HDU 1856 More is better(并查集 很好的基础题)

More is better

Time Limit: 5000/1000 MS (Java/Others)    Memory Limit: 327680/102400 K (Java/Others)
Total Submission(s): 5172    Accepted Submission(s): 1939

Problem Description

Mr Wang wants some boys to help him with a project. Because the project is rather complex,  the more boys come, the better it will be. Of course there are certain requirements.

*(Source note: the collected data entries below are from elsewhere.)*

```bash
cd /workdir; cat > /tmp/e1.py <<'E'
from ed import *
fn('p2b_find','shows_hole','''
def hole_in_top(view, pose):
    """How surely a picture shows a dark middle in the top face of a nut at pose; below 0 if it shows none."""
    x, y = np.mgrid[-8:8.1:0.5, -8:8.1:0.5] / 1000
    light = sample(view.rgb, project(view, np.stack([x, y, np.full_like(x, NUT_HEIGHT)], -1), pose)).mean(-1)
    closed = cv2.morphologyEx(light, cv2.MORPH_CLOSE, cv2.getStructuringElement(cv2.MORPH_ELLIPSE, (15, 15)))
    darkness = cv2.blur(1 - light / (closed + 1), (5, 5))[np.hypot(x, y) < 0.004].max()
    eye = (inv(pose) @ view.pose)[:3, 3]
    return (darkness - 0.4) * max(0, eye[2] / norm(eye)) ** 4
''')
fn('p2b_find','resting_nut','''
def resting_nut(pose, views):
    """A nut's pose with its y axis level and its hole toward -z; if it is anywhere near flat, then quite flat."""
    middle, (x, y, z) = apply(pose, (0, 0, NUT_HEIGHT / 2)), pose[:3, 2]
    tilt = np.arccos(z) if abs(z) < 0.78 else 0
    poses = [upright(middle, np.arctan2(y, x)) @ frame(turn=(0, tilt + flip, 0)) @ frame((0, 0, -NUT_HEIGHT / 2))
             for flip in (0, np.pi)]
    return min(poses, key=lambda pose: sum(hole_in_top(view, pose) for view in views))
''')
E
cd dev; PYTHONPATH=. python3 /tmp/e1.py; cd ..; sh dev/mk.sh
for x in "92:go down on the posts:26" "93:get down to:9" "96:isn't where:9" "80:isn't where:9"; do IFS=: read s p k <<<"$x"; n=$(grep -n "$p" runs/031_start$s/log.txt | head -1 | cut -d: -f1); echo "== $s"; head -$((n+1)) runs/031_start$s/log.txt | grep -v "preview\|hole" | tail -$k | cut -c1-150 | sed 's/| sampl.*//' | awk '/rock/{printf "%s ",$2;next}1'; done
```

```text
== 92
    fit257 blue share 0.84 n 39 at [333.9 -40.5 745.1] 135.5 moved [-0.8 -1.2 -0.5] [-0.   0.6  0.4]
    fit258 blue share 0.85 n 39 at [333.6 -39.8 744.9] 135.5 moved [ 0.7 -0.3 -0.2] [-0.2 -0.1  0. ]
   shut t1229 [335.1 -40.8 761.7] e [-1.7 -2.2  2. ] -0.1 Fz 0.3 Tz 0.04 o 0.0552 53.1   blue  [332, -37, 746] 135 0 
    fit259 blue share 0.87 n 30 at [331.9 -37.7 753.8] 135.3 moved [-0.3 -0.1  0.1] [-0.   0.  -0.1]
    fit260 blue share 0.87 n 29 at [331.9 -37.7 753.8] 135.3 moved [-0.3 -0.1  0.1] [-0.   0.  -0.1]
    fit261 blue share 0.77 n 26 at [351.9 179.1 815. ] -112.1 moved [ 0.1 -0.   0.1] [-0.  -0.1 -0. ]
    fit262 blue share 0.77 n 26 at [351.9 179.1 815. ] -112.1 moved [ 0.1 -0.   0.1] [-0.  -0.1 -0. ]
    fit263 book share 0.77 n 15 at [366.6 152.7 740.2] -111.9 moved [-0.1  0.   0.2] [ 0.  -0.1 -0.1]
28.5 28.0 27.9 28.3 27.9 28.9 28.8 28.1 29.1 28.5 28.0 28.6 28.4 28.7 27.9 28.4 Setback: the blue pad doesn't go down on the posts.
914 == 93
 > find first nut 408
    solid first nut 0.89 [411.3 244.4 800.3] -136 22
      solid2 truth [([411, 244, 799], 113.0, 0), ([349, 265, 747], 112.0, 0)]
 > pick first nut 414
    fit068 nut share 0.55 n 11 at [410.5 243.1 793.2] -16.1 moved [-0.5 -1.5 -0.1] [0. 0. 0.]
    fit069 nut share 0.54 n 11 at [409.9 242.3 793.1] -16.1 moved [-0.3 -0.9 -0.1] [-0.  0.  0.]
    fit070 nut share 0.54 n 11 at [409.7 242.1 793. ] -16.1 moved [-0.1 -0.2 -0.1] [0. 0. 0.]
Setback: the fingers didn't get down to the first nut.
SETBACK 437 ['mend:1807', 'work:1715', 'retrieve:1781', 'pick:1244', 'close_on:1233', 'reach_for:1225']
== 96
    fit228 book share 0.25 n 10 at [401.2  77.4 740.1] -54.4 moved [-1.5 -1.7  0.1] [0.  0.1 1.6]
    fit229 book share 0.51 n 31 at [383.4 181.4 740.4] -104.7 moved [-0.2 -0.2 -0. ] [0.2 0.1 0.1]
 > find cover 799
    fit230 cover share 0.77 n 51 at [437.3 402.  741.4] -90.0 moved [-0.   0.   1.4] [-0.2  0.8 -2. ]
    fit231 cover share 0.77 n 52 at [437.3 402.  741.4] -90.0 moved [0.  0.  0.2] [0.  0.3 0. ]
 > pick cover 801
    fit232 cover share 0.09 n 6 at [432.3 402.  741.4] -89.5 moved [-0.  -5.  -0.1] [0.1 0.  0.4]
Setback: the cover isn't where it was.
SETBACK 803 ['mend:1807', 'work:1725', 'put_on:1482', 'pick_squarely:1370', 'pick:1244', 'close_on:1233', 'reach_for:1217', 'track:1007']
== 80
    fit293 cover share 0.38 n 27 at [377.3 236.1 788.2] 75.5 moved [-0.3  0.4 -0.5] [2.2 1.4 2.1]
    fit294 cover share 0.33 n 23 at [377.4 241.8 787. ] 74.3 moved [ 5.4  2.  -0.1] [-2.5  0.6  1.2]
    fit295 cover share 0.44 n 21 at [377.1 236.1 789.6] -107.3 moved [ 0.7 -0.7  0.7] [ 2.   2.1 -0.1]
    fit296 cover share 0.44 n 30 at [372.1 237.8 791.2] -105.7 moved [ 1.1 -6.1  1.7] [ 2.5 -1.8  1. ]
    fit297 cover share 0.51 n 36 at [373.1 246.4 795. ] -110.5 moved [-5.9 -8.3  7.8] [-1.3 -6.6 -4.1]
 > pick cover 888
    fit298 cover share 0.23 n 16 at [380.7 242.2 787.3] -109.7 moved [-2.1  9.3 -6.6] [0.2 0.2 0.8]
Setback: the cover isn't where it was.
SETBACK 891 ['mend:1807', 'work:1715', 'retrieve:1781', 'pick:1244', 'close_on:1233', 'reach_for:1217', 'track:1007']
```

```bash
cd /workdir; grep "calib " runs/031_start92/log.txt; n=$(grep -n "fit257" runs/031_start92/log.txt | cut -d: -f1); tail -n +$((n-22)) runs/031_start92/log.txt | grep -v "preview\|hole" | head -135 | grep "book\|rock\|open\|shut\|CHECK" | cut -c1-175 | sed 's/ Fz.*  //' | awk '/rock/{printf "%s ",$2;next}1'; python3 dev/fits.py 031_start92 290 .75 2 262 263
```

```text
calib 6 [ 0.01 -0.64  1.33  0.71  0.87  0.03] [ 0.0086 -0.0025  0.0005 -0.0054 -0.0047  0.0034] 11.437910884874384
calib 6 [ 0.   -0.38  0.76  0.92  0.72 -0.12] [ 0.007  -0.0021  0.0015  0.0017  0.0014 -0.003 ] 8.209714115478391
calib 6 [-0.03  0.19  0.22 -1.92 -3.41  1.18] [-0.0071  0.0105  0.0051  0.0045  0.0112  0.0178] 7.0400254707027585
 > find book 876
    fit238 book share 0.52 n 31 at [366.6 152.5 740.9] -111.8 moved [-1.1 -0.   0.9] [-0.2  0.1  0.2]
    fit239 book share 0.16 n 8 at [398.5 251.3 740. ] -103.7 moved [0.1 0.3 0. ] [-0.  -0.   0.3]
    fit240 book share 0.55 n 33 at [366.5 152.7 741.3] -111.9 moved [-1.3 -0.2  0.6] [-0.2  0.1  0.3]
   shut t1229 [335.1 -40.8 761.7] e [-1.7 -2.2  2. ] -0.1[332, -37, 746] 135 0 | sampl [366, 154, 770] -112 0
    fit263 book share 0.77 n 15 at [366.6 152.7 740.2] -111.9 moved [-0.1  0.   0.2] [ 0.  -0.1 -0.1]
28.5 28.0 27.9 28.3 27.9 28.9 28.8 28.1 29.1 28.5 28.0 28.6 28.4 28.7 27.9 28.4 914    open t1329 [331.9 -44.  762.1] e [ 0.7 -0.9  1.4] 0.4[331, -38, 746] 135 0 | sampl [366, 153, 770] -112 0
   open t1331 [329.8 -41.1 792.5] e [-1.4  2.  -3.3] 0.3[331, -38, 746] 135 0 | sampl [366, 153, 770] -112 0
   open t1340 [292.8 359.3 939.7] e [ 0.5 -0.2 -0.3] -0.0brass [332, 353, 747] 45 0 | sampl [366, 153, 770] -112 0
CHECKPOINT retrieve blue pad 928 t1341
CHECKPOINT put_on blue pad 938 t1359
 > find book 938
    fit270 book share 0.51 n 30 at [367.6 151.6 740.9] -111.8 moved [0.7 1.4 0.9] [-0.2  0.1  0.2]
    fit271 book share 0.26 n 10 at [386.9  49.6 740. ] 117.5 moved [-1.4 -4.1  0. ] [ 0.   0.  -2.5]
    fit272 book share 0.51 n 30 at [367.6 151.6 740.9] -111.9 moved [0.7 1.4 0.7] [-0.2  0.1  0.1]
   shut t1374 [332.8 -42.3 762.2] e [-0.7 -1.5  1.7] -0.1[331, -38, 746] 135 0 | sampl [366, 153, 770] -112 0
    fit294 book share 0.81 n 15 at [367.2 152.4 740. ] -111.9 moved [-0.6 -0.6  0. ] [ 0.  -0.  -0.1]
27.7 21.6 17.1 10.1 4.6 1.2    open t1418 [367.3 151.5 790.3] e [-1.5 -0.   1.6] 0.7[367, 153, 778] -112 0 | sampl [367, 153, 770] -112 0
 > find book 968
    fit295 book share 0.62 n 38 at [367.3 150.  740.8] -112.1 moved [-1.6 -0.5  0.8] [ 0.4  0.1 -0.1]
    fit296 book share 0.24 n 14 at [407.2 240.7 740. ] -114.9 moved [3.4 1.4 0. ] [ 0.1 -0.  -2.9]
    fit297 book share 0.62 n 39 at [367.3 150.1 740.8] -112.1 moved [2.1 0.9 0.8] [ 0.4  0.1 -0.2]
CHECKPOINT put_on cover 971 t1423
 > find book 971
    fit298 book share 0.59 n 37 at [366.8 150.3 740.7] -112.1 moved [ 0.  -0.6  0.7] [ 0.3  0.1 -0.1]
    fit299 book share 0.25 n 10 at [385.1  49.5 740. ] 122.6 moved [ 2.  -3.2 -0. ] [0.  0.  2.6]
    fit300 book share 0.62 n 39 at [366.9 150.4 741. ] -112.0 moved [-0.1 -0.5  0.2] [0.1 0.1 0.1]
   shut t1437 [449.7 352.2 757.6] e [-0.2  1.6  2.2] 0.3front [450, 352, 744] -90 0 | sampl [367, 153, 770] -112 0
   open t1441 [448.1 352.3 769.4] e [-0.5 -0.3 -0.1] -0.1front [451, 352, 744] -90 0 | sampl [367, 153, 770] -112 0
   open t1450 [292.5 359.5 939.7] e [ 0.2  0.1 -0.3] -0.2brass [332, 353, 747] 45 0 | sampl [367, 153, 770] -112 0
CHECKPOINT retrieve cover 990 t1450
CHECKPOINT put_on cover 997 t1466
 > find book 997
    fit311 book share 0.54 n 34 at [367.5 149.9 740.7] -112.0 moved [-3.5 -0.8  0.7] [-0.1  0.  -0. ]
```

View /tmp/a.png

Mr Wang selected a room big enough to hold the boys. The boy who are not been chosen has to leave the room immediately. There are 10000000 boys in the room numbered from 1 to 10000000 at the very beginning. After Mr Wang's selection any two of them who are still in this room should be friends (direct or indirect), or there is only one boy left. Given all the direct friend-pairs, you should decide the best way.

 

Input

The first line of the input contains an integer n (0 ≤ n ≤ 100 000) - the number of direct friend-pairs. The following n lines each contains a pair of numbers A and B separated by a single space that suggests A and B are direct friends. (A ≠ B, 1 ≤ A, B ≤ 10000000)

 

Output

The output in one line contains exactly one integer equals to the maximum number of boys Mr Wang may keep. 

 

Sample Input

  

   4
1 2
3 4
5 6
1 6
4
1 2
3 4
5 6
7 8
  

 

Sample Output

  

   4
2


   

    

     Hint
    
A and B are friends(direct or indirect), B and C are friends(direct or indirect), 
then A and C are also friends(indirect).

 In the first sample {1,2,5,6} is the result.
In the second sample {1,2},{3,4},{5,6},{7,8} are four kinds of answers.
 
   
    
  

 

Author

lxlcrystal@TJU

 

Source

HDU 2007 Programming Contest - Final

 

在网上看到有人把MAXN设为100001，我个人认为是不正确的，这只是n的上限，不是boys编号的上限。

AC code：

#include <iostream>
#include <cstdio>
using namespace std;

const int MAXN=10000001;
//ancestor存储祖先，counter存储有共同祖先的后代个数
int ancestor[MAXN],counter[MAXN];

//寻找祖先
int Find_Ancestor(int x)
{
    if(x!=ancestor[x])
    {
        ancestor[x]=Find_Ancestor(ancestor[x]);
    }
    return ancestor[x];
}

int main()
{
    int n,a,b,A,B,j,i,max;
    while(scanf("%d",&n)!=EOF)
    {
        //n为0时max=1
        if(n==0) max=1;
        else
        {
            //初始化
            max=0;j=0;
            for(i=1;i<=MAXN;i++)
            {
                ancestor[i]=i;
                counter[i]=1;
            }
            //边输入边处理
            for(i=1;i<=n;i++)
            {
                scanf("%d%d",&a,&b);
                //j记录所有的friend-pairs中的最大编号
                if(a>j) j=a;
                if(b>j) j=b;
                A=Find_Ancestor(a);
                B=Find_Ancestor(b);
                //重点
                if(A!=B)
                {
                    //比较祖先的后代数
                    if(counter[A]>=counter[B])
                    {
                        //合并祖先
                        ancestor[B]=A;
                        //后代数叠加
                        counter[A]+=counter[B];
                    }
                    else
                    {
                        ancestor[A]=B;
                        counter[B]+=counter[A];
                    }
                }
            }
            //查找最大值，循环到i=j即可
            for(i=1;i<=j;i++)
            {
                if(counter[i]>max)
                {
                    max=counter[i];
                }
            }
        }
        printf("%d\n",max);
    }
    return 0;
}